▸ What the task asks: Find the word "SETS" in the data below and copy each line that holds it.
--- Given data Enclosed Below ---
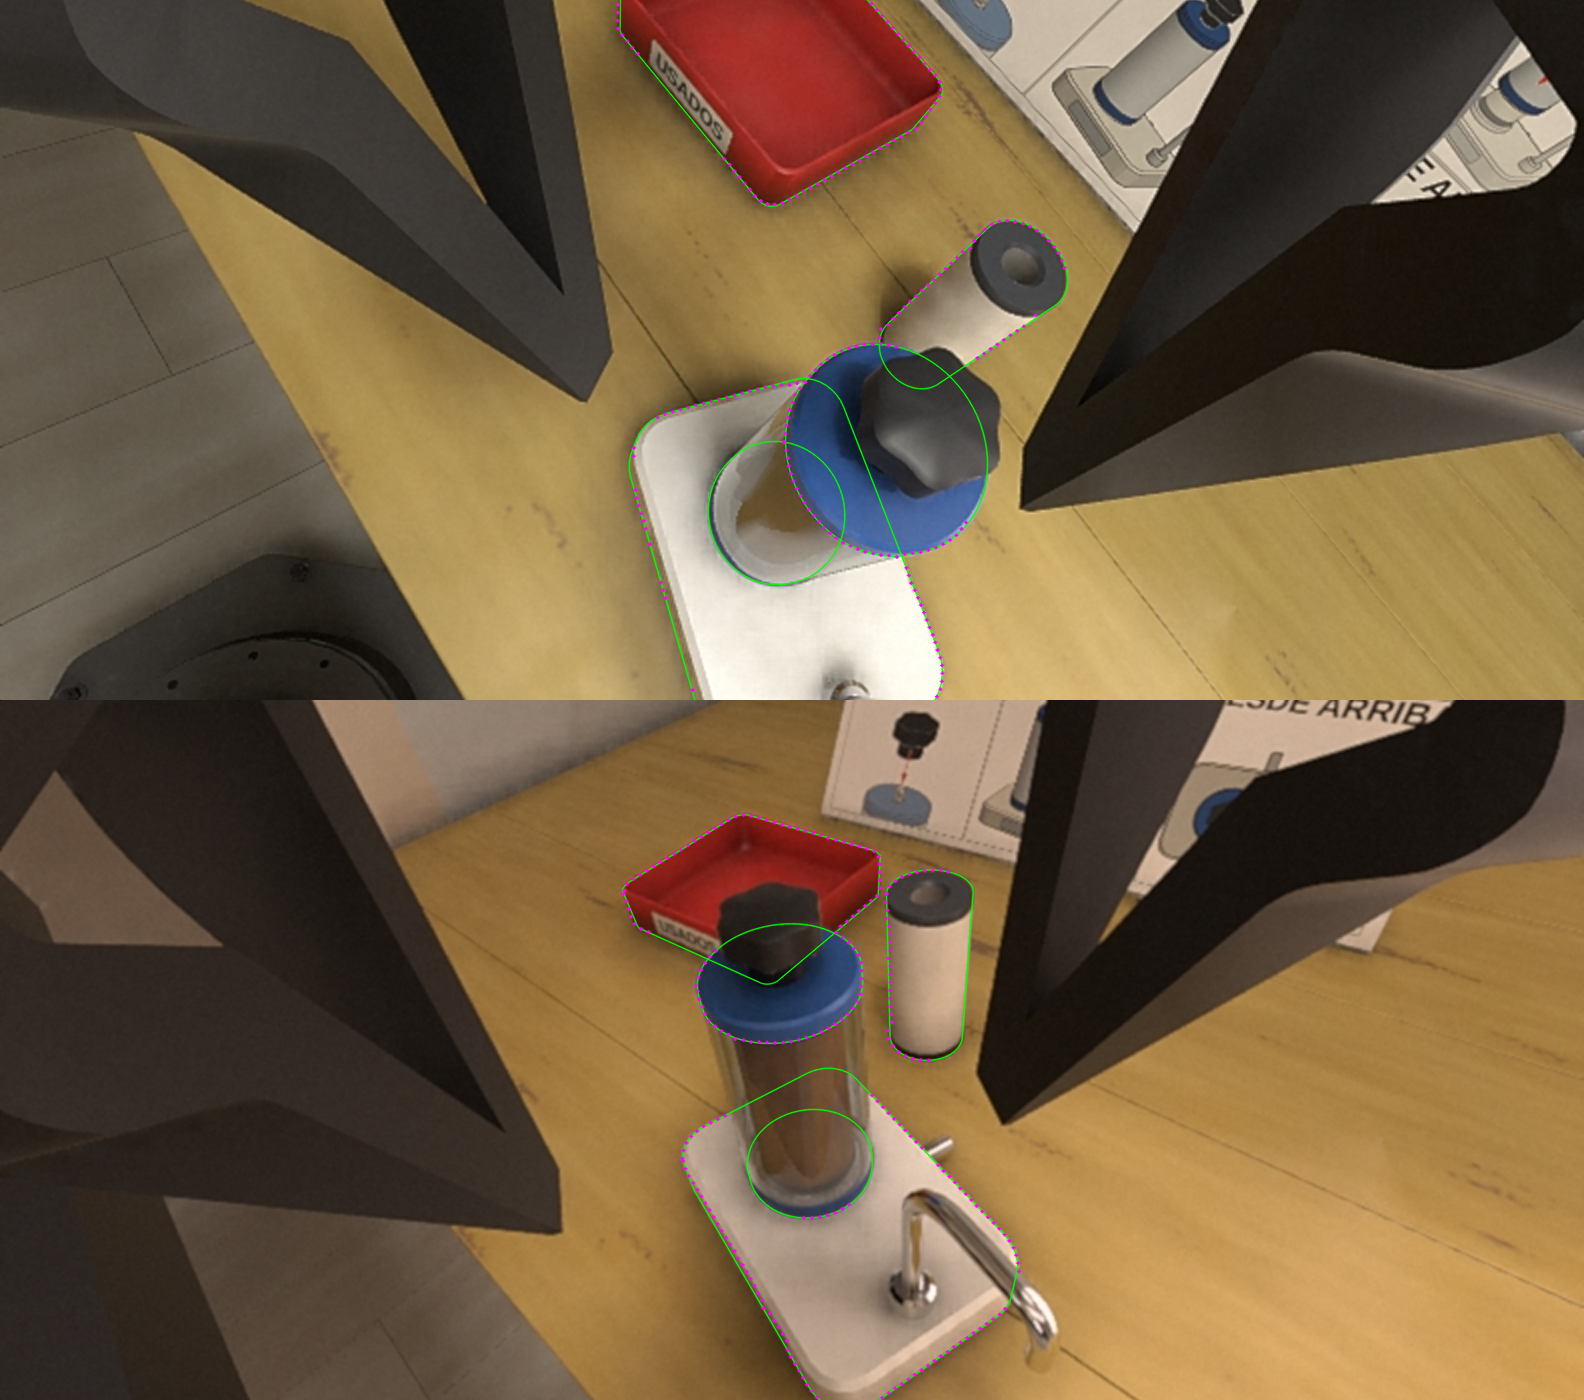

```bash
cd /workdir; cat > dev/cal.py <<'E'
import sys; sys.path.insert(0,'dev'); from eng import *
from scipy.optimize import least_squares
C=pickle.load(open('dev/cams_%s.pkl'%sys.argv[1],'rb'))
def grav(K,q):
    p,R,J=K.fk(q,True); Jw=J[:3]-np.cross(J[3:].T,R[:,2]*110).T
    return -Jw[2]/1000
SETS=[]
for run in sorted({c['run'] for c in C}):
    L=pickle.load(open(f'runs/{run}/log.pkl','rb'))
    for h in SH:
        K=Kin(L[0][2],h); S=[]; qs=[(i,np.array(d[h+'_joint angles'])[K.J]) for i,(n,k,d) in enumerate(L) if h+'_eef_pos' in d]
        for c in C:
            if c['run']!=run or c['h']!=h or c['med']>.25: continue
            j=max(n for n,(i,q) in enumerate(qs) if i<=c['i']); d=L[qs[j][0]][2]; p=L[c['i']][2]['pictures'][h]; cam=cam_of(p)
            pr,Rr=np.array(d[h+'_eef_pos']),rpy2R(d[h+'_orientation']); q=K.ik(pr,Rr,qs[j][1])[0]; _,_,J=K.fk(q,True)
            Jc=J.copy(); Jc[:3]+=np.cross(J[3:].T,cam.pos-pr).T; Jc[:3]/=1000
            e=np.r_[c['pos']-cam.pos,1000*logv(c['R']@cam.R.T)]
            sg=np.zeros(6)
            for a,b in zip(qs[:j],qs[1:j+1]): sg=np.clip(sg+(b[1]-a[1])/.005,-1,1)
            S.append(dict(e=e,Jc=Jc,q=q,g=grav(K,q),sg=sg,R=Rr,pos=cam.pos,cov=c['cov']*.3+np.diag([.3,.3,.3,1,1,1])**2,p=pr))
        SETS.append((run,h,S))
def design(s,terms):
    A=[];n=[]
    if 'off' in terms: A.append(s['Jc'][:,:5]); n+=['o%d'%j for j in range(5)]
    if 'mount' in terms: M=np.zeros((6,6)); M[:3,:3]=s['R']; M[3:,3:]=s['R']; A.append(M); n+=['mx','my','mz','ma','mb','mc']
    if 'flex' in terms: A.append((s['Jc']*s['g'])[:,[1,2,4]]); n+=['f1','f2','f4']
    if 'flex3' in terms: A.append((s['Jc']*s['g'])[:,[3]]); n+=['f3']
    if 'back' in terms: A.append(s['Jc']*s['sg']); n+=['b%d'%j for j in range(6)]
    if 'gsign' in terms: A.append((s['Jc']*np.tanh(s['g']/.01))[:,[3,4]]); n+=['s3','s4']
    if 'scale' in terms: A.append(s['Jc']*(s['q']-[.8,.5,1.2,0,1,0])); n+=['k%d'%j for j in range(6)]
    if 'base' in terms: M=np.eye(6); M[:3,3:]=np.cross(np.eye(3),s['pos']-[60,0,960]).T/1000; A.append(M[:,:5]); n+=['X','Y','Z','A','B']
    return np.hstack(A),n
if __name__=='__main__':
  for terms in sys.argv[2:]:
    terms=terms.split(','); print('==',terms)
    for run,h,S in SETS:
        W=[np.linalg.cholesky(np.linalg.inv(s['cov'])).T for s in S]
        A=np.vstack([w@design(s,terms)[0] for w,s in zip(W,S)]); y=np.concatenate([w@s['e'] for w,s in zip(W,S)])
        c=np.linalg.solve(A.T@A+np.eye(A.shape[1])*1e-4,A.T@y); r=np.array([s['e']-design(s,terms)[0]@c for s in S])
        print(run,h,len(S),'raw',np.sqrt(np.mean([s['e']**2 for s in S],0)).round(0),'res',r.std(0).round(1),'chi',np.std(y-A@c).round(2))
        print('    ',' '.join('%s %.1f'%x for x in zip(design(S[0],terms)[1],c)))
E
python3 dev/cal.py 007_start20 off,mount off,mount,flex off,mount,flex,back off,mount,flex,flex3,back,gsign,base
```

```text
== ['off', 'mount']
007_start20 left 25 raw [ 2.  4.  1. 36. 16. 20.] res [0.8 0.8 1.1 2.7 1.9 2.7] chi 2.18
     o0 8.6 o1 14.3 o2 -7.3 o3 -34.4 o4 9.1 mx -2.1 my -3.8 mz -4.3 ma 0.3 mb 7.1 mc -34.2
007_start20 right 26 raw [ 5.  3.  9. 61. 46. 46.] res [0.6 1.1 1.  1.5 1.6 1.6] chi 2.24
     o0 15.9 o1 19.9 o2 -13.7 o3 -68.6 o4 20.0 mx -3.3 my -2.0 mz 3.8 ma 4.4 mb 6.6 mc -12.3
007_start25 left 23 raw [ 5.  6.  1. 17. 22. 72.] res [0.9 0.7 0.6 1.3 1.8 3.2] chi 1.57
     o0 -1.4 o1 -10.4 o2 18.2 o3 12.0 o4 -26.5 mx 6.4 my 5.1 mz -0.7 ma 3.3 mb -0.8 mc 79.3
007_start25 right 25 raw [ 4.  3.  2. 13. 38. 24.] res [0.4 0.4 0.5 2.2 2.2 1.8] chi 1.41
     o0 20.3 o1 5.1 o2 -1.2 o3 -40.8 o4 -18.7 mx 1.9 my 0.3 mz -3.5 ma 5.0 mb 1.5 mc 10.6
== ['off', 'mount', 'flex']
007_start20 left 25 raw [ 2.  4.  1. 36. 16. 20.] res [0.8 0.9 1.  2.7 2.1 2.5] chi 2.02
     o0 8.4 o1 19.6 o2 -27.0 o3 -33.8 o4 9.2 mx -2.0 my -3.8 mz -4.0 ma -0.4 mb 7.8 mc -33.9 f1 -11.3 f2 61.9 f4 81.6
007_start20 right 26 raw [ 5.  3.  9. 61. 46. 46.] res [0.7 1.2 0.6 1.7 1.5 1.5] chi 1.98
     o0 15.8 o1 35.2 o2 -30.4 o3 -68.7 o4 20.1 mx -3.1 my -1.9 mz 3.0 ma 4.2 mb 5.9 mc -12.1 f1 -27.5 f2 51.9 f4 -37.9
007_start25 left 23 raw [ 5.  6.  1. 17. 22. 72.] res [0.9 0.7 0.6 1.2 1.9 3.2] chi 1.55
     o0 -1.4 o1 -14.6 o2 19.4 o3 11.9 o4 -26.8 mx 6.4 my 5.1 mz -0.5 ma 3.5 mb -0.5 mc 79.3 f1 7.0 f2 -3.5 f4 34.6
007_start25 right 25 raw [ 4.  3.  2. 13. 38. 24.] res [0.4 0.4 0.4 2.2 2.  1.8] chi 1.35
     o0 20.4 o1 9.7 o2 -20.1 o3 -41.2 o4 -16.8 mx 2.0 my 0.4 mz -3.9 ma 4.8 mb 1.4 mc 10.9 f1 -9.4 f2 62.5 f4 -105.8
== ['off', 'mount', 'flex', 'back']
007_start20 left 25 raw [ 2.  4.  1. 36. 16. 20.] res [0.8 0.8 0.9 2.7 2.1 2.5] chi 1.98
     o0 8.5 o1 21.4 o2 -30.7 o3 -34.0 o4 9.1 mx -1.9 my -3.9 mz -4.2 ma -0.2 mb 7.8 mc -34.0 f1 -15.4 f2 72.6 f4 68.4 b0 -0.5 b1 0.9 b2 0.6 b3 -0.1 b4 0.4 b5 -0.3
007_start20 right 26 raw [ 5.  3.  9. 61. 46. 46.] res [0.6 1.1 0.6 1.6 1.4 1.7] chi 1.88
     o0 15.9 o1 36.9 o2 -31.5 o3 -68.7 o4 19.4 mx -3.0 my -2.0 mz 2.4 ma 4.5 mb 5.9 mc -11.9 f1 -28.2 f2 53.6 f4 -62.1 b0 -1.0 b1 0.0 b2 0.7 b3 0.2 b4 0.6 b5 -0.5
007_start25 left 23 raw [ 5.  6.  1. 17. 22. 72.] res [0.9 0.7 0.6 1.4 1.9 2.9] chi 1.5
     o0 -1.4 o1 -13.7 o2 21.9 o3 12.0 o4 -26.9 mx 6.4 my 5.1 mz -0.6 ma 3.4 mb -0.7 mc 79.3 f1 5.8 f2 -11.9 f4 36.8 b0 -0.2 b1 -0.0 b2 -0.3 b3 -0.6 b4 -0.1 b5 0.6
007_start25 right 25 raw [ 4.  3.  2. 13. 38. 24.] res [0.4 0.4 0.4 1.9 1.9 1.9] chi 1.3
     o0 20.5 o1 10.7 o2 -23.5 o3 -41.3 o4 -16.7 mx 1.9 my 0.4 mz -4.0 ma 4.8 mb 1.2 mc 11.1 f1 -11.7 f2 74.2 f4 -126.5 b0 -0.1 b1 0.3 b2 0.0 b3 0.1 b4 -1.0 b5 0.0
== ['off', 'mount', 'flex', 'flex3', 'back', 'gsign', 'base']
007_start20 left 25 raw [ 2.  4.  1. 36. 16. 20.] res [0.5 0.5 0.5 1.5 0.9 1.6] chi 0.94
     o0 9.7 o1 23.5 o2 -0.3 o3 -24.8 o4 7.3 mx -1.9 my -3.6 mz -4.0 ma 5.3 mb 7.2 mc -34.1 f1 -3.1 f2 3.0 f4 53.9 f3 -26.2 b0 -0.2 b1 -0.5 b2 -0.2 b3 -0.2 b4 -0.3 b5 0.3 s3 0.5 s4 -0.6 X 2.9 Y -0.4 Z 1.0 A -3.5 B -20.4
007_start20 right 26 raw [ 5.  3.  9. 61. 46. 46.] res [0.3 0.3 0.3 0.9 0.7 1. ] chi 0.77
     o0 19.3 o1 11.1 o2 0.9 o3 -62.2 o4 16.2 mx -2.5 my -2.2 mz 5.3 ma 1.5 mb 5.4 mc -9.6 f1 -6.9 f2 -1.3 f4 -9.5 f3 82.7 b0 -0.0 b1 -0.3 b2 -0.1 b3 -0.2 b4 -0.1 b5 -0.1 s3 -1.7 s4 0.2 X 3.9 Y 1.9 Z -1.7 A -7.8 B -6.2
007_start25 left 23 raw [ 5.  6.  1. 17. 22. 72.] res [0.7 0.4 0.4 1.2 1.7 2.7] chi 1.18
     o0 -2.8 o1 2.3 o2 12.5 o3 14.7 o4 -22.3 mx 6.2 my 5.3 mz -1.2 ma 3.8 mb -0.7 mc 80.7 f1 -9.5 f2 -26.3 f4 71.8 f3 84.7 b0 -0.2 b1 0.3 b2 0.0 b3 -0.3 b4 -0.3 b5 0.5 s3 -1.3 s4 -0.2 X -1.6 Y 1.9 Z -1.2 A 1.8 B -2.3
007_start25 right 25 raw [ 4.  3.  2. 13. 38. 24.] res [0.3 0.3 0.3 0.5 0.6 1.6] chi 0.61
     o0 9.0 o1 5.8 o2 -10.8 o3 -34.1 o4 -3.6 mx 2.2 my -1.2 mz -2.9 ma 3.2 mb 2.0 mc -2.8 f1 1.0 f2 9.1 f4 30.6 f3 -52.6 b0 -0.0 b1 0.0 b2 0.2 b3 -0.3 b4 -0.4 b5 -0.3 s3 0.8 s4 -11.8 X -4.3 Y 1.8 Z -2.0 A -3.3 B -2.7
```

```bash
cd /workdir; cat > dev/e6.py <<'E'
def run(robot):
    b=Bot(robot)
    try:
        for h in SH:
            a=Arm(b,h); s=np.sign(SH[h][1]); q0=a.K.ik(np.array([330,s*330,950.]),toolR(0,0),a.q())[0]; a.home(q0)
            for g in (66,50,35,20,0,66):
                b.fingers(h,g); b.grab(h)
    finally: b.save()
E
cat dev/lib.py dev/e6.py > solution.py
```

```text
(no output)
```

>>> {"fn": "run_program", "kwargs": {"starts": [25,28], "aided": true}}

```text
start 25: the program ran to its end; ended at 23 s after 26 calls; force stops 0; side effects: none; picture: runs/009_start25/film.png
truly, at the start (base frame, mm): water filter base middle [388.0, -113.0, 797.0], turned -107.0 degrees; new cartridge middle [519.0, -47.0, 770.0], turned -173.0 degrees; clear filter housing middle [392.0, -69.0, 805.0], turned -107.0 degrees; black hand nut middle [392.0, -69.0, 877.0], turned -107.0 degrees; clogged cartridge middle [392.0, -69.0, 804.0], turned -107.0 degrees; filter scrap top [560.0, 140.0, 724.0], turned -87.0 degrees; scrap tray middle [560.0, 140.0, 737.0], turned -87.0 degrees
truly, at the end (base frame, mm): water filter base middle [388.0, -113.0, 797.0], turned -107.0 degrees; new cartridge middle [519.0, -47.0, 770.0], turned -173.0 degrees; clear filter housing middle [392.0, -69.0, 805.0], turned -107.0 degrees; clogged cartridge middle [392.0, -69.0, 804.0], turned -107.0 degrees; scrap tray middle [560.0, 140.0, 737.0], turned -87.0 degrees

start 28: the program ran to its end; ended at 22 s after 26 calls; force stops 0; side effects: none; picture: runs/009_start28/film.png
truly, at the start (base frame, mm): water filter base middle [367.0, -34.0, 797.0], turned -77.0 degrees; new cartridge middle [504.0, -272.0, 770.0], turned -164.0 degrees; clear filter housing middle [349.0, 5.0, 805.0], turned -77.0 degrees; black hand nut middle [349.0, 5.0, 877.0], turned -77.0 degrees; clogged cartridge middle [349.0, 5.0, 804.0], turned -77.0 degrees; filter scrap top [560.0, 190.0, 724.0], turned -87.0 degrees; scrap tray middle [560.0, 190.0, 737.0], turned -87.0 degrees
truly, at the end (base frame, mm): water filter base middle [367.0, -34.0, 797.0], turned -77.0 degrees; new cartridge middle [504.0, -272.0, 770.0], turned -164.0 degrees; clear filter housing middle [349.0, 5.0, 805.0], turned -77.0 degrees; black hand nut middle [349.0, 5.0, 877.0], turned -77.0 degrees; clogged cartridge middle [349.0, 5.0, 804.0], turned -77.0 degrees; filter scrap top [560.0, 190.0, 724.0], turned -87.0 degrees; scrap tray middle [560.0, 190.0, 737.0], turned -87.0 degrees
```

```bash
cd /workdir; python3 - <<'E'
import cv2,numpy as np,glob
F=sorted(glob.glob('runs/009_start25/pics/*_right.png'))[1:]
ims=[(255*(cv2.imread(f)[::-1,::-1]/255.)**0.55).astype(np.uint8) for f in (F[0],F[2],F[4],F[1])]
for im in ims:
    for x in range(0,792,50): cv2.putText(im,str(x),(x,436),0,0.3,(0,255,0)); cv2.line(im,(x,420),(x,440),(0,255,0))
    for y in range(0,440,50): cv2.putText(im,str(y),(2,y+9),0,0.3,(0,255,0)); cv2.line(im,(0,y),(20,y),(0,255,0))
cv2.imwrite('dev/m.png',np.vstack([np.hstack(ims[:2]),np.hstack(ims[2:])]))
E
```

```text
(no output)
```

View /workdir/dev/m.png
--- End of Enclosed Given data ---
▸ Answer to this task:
SETS=[]
        SETS.append((run,h,S))
    for run,h,S in SETS:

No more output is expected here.